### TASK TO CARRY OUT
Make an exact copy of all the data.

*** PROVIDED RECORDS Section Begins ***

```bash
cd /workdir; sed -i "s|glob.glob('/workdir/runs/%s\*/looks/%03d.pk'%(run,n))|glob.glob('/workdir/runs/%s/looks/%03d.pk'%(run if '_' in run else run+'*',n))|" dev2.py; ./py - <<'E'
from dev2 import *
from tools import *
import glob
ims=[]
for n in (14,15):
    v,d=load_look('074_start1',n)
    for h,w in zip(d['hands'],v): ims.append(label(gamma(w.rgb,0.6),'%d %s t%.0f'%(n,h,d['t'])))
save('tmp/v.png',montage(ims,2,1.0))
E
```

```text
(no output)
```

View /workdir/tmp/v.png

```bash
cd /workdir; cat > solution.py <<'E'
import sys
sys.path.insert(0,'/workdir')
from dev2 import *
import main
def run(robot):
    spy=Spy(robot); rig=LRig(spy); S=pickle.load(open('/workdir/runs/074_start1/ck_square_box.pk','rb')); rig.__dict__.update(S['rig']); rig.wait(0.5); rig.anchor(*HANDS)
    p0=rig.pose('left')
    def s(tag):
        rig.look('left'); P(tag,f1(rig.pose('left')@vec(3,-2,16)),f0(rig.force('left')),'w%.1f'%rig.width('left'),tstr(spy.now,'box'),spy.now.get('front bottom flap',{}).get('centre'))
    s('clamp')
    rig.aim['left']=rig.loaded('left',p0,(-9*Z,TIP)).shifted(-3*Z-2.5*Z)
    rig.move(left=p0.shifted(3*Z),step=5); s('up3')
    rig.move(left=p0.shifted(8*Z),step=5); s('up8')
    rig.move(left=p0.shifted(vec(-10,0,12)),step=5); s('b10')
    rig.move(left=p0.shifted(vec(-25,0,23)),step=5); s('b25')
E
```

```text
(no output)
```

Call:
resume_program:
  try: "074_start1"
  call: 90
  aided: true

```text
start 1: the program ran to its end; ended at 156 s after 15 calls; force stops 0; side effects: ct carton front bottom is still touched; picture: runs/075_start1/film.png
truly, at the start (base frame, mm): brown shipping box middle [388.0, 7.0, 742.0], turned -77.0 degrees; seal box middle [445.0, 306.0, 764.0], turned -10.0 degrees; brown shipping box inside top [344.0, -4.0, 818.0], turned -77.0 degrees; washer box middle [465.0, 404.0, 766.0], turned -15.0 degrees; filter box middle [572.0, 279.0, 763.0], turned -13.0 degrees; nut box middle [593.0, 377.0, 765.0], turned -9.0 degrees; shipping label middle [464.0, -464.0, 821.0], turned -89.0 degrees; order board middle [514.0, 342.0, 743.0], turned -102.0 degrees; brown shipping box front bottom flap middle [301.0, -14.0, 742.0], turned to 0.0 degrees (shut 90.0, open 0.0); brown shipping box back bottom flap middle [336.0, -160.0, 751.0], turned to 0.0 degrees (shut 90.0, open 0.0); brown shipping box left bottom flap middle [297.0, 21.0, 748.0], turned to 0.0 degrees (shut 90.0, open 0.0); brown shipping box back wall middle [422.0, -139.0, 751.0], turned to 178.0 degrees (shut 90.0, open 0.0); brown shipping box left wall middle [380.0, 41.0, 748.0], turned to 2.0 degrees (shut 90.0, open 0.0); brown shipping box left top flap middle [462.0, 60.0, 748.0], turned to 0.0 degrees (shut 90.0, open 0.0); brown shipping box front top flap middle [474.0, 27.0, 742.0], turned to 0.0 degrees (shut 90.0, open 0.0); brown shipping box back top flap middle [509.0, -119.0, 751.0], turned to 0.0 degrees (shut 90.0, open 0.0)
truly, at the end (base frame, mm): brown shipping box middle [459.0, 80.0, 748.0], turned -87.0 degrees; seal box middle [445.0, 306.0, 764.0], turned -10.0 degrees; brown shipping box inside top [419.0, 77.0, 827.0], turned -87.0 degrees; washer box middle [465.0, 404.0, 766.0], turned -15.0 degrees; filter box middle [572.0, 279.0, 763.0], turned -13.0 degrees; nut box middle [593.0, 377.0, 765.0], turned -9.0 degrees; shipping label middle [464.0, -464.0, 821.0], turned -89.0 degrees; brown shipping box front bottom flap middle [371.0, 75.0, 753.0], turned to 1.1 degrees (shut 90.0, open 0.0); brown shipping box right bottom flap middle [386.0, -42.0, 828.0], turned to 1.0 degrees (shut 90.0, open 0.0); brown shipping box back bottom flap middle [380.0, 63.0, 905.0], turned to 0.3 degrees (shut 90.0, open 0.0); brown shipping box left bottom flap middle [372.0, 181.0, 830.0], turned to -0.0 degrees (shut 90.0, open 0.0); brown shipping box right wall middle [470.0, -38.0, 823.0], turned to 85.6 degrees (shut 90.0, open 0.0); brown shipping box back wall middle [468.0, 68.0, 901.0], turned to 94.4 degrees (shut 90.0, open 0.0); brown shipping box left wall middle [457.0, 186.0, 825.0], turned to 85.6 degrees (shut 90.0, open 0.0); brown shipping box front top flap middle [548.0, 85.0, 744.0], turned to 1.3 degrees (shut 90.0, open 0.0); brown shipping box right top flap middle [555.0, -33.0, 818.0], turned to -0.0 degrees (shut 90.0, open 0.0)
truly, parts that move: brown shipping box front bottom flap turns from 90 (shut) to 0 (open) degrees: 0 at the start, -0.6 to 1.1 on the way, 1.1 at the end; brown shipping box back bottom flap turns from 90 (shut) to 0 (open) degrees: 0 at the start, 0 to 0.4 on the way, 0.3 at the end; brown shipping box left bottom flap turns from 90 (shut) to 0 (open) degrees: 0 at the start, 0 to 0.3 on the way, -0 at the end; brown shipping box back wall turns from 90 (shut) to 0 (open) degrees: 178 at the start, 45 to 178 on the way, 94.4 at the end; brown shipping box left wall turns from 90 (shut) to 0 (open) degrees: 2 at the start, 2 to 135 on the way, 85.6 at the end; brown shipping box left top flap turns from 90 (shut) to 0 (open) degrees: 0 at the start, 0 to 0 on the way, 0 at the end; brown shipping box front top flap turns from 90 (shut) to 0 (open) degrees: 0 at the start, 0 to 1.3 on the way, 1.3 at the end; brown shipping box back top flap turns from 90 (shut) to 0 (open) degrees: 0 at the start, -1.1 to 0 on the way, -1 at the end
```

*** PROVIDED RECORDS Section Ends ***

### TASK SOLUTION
```bash
cd /workdir; sed -i "s|glob.glob('/workdir/runs/%s\*/looks/%03d.pk'%(run,n))|glob.glob('/workdir/runs/%s/looks/%03d.pk'%(run if '_' in run else run+'*',n))|" dev2.py; ./py - <<'E'
from dev2 import *
from tools import *
import glob
ims=[]
for n in (14,15):
    v,d=load_look('074_start1',n)
    for h,w in zip(d['hands'],v): ims.append(label(gamma(w.rgb,0.6),'%d %s t%.0f'%(n,h,d['t'])))
save('tmp/v.png',montage(ims,2,1.0))
E
```

```text
(no output)
```

View /workdir/tmp/v.png

```bash
cd /workdir; cat > solution.py <<'E'
import sys
sys.path.insert(0,'/workdir')
from dev2 import *
import main
def run(robot):
    spy=Spy(robot); rig=LRig(spy); S=pickle.load(open('/workdir/runs/074_start1/ck_square_box.pk','rb')); rig.__dict__.update(S['rig']); rig.wait(0.5); rig.anchor(*HANDS)
    p0=rig.pose('left')
    def s(tag):
        rig.look('left'); P(tag,f1(rig.pose('left')@vec(3,-2,16)),f0(rig.force('left')),'w%.1f'%rig.width('left'),tstr(spy.now,'box'),spy.now.get('front bottom flap',{}).get('centre'))
    s('clamp')
    rig.aim['left']=rig.loaded('left',p0,(-9*Z,TIP)).shifted(-3*Z-2.5*Z)
    rig.move(left=p0.shifted(3*Z),step=5); s('up3')
    rig.move(left=p0.shifted(8*Z),step=5); s('up8')
    rig.move(left=p0.shifted(vec(-10,0,12)),step=5); s('b10')
    rig.move(left=p0.shifted(vec(-25,0,23)),step=5); s('b25')
E
```

```text
(no output)
```

Call:
resume_program:
  try: "074_start1"
  call: 90
  aided: true

```text
start 1: the program ran to its end; ended at 156 s after 15 calls; force stops 0; side effects: ct carton front bottom is still touched; picture: runs/075_start1/film.png
truly, at the start (base frame, mm): brown shipping box middle [388.0, 7.0, 742.0], turned -77.0 degrees; seal box middle [445.0, 306.0, 764.0], turned -10.0 degrees; brown shipping box inside top [344.0, -4.0, 818.0], turned -77.0 degrees; washer box middle [465.0, 404.0, 766.0], turned -15.0 degrees; filter box middle [572.0, 279.0, 763.0], turned -13.0 degrees; nut box middle [593.0, 377.0, 765.0], turned -9.0 degrees; shipping label middle [464.0, -464.0, 821.0], turned -89.0 degrees; order board middle [514.0, 342.0, 743.0], turned -102.0 degrees; brown shipping box front bottom flap middle [301.0, -14.0, 742.0], turned to 0.0 degrees (shut 90.0, open 0.0); brown shipping box back bottom flap middle [336.0, -160.0, 751.0], turned to 0.0 degrees (shut 90.0, open 0.0); brown shipping box left bottom flap middle [297.0, 21.0, 748.0], turned to 0.0 degrees (shut 90.0, open 0.0); brown shipping box back wall middle [422.0, -139.0, 751.0], turned to 178.0 degrees (shut 90.0, open 0.0); brown shipping box left wall middle [380.0, 41.0, 748.0], turned to 2.0 degrees (shut 90.0, open 0.0); brown shipping box left top flap middle [462.0, 60.0, 748.0], turned to 0.0 degrees (shut 90.0, open 0.0); brown shipping box front top flap middle [474.0, 27.0, 742.0], turned to 0.0 degrees (shut 90.0, open 0.0); brown shipping box back top flap middle [509.0, -119.0, 751.0], turned to 0.0 degrees (shut 90.0, open 0.0)
truly, at the end (base frame, mm): brown shipping box middle [459.0, 80.0, 748.0], turned -87.0 degrees; seal box middle [445.0, 306.0, 764.0], turned -10.0 degrees; brown shipping box inside top [419.0, 77.0, 827.0], turned -87.0 degrees; washer box middle [465.0, 404.0, 766.0], turned -15.0 degrees; filter box middle [572.0, 279.0, 763.0], turned -13.0 degrees; nut box middle [593.0, 377.0, 765.0], turned -9.0 degrees; shipping label middle [464.0, -464.0, 821.0], turned -89.0 degrees; brown shipping box front bottom flap middle [371.0, 75.0, 753.0], turned to 1.1 degrees (shut 90.0, open 0.0); brown shipping box right bottom flap middle [386.0, -42.0, 828.0], turned to 1.0 degrees (shut 90.0, open 0.0); brown shipping box back bottom flap middle [380.0, 63.0, 905.0], turned to 0.3 degrees (shut 90.0, open 0.0); brown shipping box left bottom flap middle [372.0, 181.0, 830.0], turned to -0.0 degrees (shut 90.0, open 0.0); brown shipping box right wall middle [470.0, -38.0, 823.0], turned to 85.6 degrees (shut 90.0, open 0.0); brown shipping box back wall middle [468.0, 68.0, 901.0], turned to 94.4 degrees (shut 90.0, open 0.0); brown shipping box left wall middle [457.0, 186.0, 825.0], turned to 85.6 degrees (shut 90.0, open 0.0); brown shipping box front top flap middle [548.0, 85.0, 744.0], turned to 1.3 degrees (shut 90.0, open 0.0); brown shipping box right top flap middle [555.0, -33.0, 818.0], turned to -0.0 degrees (shut 90.0, open 0.0)
truly, parts that move: brown shipping box front bottom flap turns from 90 (shut) to 0 (open) degrees: 0 at the start, -0.6 to 1.1 on the way, 1.1 at the end; brown shipping box back bottom flap turns from 90 (shut) to 0 (open) degrees: 0 at the start, 0 to 0.4 on the way, 0.3 at the end; brown shipping box left bottom flap turns from 90 (shut) to 0 (open) degrees: 0 at the start, 0 to 0.3 on the way, -0 at the end; brown shipping box back wall turns from 90 (shut) to 0 (open) degrees: 178 at the start, 45 to 178 on the way, 94.4 at the end; brown shipping box left wall turns from 90 (shut) to 0 (open) degrees: 2 at the start, 2 to 135 on the way, 85.6 at the end; brown shipping box left top flap turns from 90 (shut) to 0 (open) degrees: 0 at the start, 0 to 0 on the way, 0 at the end; brown shipping box front top flap turns from 90 (shut) to 0 (open) degrees: 0 at the start, 0 to 1.3 on the way, 1.3 at the end; brown shipping box back top flap turns from 90 (shut) to 0 (open) degrees: 0 at the start, -1.1 to 0 on the way, -1 at the end
```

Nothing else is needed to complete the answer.